Thank you mrh, again! Oh, yes brings me back to 2nd Half of The Calculus l. Lessons requiring Proper and impeccable use of Algebraic operations is first and foremost in Decomposition of polynomial fractions. Followed some months later with the treatment of The Conics, Geometrically and Algebraically, via the General Form of the Equations of Geometric plain figures. Math IS fun!
We can calculate the values of A, B and C from the above lines i.e., 5x + 7 = A (x+1)(x+2) + B (x-1)(x+2) + C (x-1)(x+1) in an easier way. If we put x = 1, we get 12 = A . 2. 3, that is, A = 2. Same way if put x = -2, we get -3 = C . (-3). (-1), that is C = -1 and putting x = -1, we get 2 = B. (-2). (1), that is B = -1.
It was so long ago that I took Integral calculus, I don't remember if we covered partial fractions or not. I am wondering if decomposition works with rational expressions where the denominator is not factorable? Very nice presentation.
For a denominator factor such as (x^2 - 2), this has no rational factors, but it is factorable as (x - sqrt(2))*(x + sqrt(2)). Irrational factors are preferred when necessary over the alternative, for applications of partial fractions. You may also get a factor with no real roots, such as (x^2 + 4). It is factorable with complex factors, and you can take a complex number detour if you prefer. But it usually is easier to set up the irreducible quadratic term, with an arbitrary linear numerator. Instead of just a constant, it is (B*x + C). Example: (x - 9)/((x + 1)*(x^2 + 4)) Setup: A/x + (B*x + C)/(x^2 + 4) Solution: -2/x + (2*x + 1)/(x^2 + 4) For an irreducible cubic, there'd be a quadratic on top, with 3 unknowns. In general, the polynomial on top is of degree one less than the polynomial on bottom. This form isn't very useful for most applications, so usually you'll get at least one rational root to help you. If you had an "irreducible" cubic in an application, you'd need a cubic formula to reduce it to at least one linear factor.

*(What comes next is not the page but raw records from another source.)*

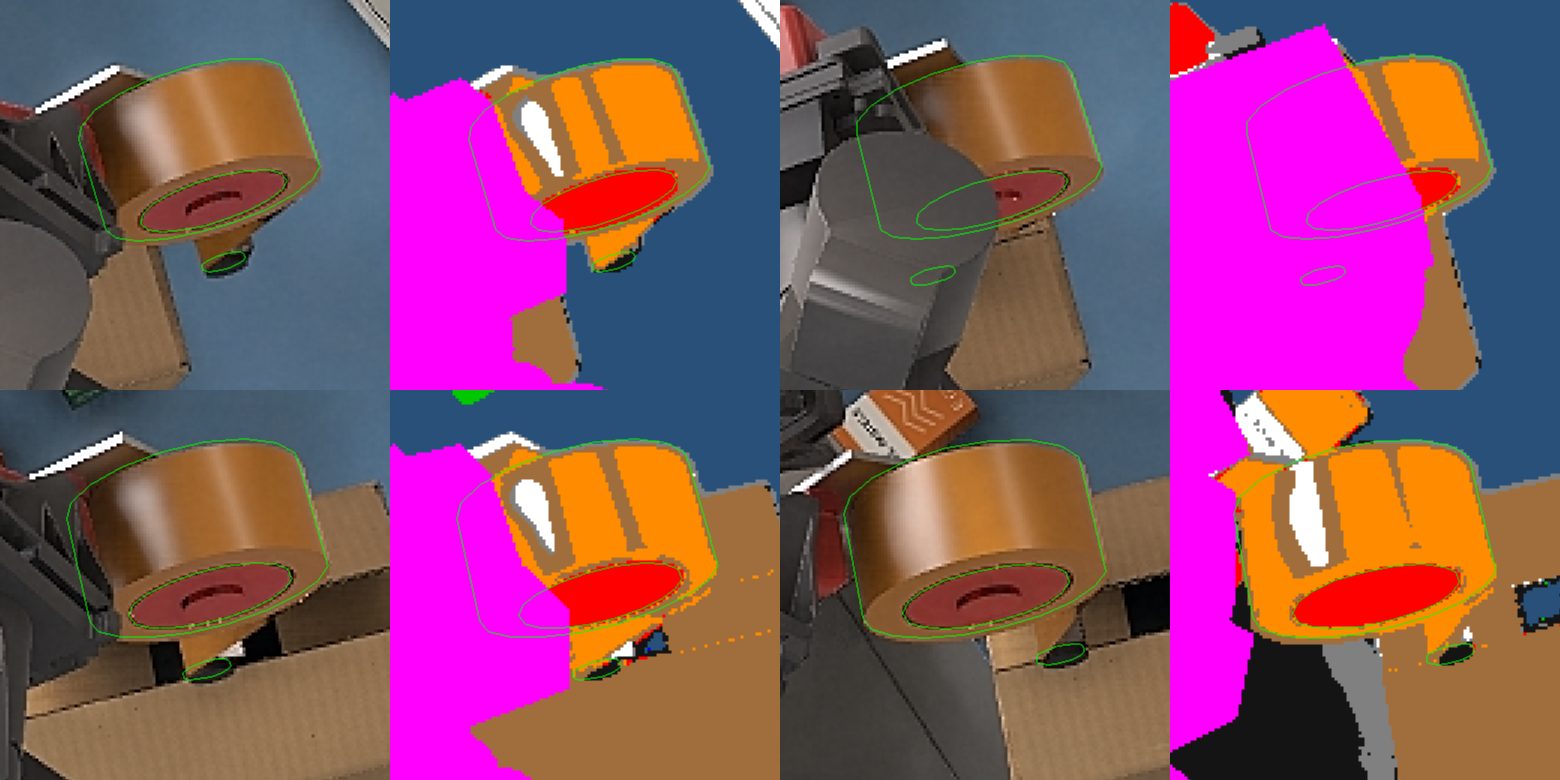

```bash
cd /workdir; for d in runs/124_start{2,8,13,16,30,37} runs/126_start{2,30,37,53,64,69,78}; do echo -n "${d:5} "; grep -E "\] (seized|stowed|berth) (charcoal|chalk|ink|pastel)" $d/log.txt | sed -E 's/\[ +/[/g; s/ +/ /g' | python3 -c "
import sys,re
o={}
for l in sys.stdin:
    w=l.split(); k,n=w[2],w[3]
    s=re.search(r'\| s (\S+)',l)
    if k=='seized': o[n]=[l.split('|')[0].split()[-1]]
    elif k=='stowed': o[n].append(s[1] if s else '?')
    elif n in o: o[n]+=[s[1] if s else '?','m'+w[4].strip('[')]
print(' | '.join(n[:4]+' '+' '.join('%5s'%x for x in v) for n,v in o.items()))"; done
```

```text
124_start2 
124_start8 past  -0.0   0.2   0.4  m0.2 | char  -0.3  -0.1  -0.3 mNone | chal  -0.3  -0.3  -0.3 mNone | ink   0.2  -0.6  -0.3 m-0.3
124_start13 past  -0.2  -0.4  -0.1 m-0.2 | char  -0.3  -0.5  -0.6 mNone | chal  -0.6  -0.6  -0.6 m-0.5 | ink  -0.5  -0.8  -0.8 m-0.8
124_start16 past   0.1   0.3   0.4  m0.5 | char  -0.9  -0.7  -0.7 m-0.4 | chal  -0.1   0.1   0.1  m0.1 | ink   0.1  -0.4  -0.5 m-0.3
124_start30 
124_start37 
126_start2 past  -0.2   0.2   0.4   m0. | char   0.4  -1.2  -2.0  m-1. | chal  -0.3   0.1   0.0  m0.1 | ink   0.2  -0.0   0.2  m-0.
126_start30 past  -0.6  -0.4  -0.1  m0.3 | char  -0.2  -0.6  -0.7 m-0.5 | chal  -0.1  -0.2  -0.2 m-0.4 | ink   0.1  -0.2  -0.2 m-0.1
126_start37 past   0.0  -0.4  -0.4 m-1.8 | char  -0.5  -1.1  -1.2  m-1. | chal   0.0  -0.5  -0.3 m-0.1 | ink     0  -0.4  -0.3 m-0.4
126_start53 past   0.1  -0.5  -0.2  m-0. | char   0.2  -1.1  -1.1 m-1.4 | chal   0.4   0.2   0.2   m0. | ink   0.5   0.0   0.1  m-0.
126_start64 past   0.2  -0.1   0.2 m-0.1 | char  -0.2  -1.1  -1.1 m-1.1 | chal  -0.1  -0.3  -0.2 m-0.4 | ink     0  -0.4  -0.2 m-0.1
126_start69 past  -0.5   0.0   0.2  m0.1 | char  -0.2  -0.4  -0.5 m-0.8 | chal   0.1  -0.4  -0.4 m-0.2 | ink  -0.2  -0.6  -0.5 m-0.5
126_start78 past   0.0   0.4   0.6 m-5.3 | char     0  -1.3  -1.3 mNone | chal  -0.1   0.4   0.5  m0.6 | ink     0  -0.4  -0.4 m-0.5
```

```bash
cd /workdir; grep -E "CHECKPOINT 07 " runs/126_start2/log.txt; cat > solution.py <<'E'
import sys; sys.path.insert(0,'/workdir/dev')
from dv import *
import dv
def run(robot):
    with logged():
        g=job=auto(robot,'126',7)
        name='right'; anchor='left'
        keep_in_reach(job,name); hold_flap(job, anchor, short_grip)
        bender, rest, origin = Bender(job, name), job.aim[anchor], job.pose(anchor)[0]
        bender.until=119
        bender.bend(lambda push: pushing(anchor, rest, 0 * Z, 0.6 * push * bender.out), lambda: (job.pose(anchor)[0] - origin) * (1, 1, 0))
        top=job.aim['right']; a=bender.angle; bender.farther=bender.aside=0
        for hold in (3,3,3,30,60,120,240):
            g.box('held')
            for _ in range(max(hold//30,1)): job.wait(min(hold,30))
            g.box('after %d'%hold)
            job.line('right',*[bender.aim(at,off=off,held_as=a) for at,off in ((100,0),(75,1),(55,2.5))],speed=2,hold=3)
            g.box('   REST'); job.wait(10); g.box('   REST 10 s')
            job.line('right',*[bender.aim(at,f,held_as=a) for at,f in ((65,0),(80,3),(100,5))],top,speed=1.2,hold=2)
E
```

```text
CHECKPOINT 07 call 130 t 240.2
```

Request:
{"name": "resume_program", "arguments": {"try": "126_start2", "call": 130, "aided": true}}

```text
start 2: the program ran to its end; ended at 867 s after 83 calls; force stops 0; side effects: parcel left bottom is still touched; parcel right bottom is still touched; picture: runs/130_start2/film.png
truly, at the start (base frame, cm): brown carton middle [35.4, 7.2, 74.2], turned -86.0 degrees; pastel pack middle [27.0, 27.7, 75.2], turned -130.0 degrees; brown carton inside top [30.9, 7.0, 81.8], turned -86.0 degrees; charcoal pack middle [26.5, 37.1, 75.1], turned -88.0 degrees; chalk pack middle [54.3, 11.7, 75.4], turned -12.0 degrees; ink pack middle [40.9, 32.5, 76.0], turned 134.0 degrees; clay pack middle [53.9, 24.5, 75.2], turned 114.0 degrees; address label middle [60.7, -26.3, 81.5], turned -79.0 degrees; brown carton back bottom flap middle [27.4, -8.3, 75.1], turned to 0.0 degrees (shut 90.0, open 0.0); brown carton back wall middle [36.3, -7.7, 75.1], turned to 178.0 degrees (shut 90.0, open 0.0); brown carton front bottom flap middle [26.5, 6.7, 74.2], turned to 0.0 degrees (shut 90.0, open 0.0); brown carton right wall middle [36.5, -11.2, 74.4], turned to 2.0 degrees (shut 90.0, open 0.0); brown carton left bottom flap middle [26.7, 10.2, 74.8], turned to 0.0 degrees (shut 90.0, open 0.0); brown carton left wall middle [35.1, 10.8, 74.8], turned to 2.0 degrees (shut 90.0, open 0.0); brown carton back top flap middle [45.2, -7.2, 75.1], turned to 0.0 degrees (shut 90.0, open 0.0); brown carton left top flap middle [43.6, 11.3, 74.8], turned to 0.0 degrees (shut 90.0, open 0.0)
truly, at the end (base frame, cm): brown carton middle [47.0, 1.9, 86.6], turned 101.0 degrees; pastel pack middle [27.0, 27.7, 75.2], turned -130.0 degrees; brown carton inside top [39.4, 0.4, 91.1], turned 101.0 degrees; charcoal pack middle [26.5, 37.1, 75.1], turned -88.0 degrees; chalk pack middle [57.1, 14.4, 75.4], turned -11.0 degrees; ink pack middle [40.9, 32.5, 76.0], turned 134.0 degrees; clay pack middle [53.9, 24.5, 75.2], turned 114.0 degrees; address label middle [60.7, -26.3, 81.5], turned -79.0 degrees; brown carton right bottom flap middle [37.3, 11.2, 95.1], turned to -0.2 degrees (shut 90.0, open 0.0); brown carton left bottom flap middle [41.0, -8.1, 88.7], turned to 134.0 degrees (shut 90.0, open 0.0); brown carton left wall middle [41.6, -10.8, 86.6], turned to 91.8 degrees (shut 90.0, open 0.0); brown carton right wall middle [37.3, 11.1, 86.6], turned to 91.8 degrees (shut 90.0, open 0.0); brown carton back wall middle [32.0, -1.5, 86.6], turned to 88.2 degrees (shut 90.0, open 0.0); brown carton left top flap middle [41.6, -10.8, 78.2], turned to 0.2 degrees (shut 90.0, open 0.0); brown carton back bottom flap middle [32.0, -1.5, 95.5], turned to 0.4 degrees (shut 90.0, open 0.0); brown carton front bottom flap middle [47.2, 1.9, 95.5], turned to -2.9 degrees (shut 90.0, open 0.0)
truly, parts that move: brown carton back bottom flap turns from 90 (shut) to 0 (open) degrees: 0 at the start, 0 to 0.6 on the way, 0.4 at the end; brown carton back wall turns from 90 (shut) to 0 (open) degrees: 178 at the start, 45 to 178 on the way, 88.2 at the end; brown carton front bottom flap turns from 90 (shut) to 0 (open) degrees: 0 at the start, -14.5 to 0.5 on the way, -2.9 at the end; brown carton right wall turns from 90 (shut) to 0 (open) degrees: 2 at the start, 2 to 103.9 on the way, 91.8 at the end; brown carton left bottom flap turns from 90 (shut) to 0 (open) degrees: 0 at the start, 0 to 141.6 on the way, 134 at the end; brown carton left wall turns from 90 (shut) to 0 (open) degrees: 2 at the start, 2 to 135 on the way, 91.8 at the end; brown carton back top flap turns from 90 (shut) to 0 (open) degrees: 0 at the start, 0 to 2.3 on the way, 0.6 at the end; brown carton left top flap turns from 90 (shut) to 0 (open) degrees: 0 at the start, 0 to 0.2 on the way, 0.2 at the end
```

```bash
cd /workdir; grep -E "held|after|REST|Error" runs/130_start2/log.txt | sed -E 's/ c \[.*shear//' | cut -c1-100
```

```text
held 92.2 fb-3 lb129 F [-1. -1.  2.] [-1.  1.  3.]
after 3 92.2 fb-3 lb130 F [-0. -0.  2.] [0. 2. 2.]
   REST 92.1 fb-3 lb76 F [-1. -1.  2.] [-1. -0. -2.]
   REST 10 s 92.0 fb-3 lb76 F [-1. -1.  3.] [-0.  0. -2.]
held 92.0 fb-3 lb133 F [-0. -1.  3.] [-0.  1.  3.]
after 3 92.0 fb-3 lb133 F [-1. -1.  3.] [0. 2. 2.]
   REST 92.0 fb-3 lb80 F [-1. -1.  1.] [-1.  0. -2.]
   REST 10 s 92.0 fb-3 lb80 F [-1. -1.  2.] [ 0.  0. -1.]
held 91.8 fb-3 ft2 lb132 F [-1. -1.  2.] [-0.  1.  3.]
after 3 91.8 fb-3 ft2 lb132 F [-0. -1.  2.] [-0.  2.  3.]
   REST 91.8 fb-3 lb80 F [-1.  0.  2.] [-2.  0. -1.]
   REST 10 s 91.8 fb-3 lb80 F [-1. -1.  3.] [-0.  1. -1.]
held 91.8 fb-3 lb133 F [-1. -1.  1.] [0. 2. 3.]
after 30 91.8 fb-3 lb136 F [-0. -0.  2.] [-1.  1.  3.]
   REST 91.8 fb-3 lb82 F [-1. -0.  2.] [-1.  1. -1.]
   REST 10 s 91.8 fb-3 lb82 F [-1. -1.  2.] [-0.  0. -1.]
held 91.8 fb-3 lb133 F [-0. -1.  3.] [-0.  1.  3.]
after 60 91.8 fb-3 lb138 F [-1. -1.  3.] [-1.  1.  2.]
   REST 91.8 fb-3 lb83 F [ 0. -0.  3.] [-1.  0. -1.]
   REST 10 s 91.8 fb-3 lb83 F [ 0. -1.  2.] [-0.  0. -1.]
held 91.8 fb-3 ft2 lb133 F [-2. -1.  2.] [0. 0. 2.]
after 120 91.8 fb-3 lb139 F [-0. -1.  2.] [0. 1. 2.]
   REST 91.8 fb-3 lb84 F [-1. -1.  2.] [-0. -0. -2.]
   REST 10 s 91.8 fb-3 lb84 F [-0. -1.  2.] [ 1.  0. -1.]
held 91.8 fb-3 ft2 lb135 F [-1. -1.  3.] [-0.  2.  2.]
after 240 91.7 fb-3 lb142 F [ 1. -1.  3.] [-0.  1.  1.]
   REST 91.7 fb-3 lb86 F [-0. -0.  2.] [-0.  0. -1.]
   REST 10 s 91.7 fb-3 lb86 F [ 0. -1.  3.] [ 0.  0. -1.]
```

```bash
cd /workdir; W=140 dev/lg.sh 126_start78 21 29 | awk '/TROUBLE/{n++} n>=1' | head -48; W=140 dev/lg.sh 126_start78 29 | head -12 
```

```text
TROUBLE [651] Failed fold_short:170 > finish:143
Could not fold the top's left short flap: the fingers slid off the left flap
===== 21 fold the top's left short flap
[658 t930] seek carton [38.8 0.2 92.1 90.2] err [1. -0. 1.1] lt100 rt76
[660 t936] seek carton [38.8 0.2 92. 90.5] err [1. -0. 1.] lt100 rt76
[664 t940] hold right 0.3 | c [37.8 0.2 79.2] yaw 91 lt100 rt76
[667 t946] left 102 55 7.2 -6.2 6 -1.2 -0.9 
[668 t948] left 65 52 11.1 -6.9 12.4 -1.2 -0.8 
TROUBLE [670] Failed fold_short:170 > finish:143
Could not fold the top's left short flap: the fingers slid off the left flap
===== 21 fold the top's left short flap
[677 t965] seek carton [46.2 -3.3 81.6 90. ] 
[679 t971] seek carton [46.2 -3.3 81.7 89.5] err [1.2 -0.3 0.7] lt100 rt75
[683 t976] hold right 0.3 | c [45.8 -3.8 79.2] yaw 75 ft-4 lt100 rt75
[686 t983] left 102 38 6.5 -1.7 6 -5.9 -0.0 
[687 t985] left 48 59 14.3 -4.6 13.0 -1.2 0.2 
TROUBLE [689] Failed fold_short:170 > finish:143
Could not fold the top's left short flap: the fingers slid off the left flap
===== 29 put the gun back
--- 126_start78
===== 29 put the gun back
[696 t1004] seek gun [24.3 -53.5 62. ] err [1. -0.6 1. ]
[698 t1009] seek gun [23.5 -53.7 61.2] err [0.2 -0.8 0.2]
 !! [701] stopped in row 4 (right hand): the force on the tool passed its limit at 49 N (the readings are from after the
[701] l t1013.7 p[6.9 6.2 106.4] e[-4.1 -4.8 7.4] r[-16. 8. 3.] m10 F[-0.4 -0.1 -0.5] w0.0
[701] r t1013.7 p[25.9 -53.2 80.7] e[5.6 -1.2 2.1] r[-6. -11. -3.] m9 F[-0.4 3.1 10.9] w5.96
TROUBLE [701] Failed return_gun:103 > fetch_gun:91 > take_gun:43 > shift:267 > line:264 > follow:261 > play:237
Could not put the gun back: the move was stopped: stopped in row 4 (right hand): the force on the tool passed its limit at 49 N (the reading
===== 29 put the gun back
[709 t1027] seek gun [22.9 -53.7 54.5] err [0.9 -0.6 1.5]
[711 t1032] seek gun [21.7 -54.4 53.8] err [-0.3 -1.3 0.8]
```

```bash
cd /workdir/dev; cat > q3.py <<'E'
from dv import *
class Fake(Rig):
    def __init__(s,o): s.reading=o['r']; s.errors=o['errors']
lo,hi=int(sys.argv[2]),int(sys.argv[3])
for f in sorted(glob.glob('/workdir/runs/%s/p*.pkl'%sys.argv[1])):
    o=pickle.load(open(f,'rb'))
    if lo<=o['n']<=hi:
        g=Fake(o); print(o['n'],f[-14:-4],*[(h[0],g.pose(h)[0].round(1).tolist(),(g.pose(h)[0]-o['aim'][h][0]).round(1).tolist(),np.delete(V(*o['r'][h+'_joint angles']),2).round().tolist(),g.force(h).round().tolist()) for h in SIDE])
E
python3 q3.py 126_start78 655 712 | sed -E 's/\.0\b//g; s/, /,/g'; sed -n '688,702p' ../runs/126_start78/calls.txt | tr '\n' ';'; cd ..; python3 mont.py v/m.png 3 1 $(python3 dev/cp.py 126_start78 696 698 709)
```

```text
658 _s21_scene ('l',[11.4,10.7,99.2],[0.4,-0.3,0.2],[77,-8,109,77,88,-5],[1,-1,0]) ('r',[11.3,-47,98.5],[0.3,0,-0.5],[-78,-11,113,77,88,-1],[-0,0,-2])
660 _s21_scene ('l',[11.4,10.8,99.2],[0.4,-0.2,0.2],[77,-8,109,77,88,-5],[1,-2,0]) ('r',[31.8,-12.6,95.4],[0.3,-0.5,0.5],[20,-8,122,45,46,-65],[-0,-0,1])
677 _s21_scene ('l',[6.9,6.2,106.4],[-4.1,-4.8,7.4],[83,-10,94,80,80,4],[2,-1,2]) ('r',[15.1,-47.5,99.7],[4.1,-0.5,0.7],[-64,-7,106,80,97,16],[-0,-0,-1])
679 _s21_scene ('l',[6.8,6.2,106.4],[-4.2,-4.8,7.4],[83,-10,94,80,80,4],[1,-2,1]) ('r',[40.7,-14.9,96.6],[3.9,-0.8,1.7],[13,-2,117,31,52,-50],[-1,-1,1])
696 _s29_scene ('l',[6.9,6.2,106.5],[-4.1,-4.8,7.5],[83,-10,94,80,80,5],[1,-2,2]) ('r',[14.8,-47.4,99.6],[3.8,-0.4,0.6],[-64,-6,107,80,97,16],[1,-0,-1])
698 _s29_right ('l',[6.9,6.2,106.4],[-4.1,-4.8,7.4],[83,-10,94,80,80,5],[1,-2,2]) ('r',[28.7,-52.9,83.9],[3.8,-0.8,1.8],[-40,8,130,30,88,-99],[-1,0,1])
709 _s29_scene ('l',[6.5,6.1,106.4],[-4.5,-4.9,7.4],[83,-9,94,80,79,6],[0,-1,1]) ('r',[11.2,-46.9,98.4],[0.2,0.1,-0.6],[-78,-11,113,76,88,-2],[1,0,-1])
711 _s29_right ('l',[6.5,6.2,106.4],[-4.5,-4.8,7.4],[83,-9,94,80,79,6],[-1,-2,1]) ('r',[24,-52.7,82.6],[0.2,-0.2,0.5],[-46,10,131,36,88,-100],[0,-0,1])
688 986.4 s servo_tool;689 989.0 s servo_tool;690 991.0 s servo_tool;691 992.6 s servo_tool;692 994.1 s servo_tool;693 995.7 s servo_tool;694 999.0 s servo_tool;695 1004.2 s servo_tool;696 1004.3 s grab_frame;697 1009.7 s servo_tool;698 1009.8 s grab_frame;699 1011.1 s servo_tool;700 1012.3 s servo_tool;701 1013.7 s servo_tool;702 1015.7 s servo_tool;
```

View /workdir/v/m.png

Mr. H should have shown first how he got the three different denominators for the right hand side of the equation. He probably factored the original polynomial using Synthetic Division? Perhaps next time make it a two-part solution showing ALL the steps. So, 3 out of 5 stars...
After setting this up, and multiplying to eliminate the fractions, you end up with: 5*x + 7 = A*(x + 1)*(x + 2) + B*(x - 1)*(x + 2) + C*(x - 1)*(x + 1) You can see that there are no x^2 terms on the left. This means, all x^2 terms on the right, have to add up to zero. Each of the three products on the right, will have an x^2 term, after they expand, each multiplied by the coefficient. When expanding, we get: 5*x + 7 = A*x^2 + 3*A*x + 2*A + B*x^2 + B*x - 2*B + C*x^2 - C Gather coefficients on like-terms of x: 5*x + 7 = (A + B + C)*x^2 + (3*A + B)*x + (2*A - 2*B - C) And we can equate coefficients, to produce a 3x3 system of equations to solve.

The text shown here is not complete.